What is Sell to Open vs. Sell to Close?

Education
What is Sell to Open vs. Sell to Close?

If you are new to options trading, simply placing an order can feel like learning a foreign language. Unlike buying normal stocks where you just hit "Buy" or "Sell," options require you to specify exactly what kind of transaction you are making.

Pressing the wrong button doesn't just cancel your trade—it can accidentally double your risk and cost you thousands.
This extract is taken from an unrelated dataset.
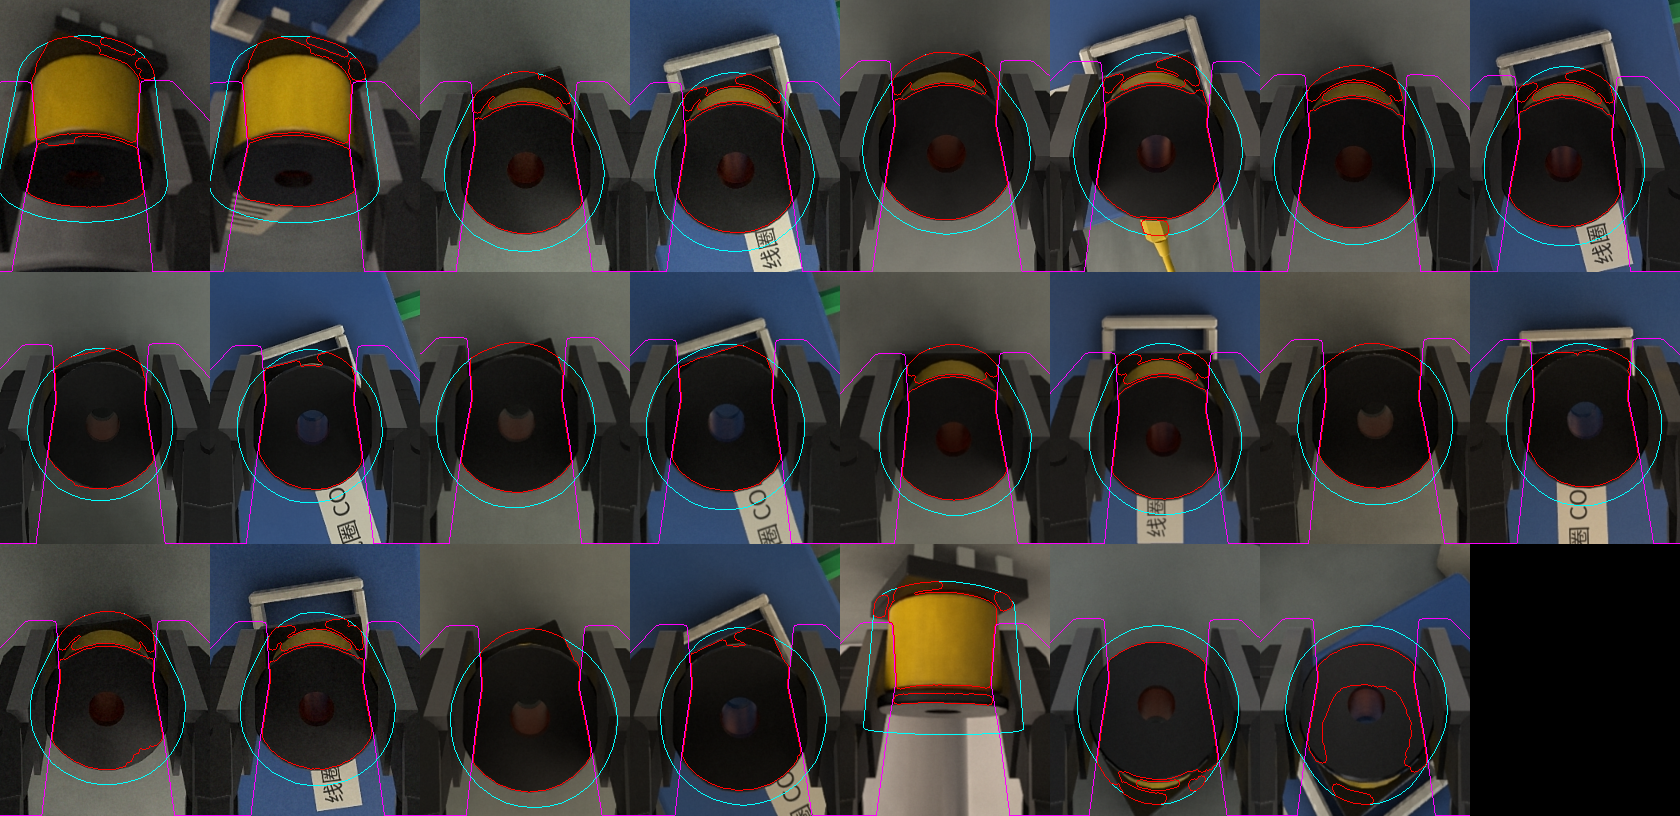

The most common point of confusion for new traders is understanding the difference between sell to open vs sell to close. While both buttons result in you selling an options contract, they do two entirely different things to your portfolio. Let's break down exactly what each term means and when you should use them.

Key Takeaways

  • ✓Sell to Open means you are writing a new options contract and collecting premium upfront. You are starting a brand-new short position.
  • ✓Sell to Close means you are exiting an options contract you previously bought. You are ending an existing long position.
  • ✓Both involve selling, but they have opposite effects on your account: one adds a new obligation, the other removes one.
  • ✓Your broker requires this specific phrasing because it needs to know whether you're opening new risk or closing existing risk.
  • ✓Mastering these four brokerage order types — Buy to Open, Buy to Close, Sell to Open, and Sell to Close — is the foundation of every options trade.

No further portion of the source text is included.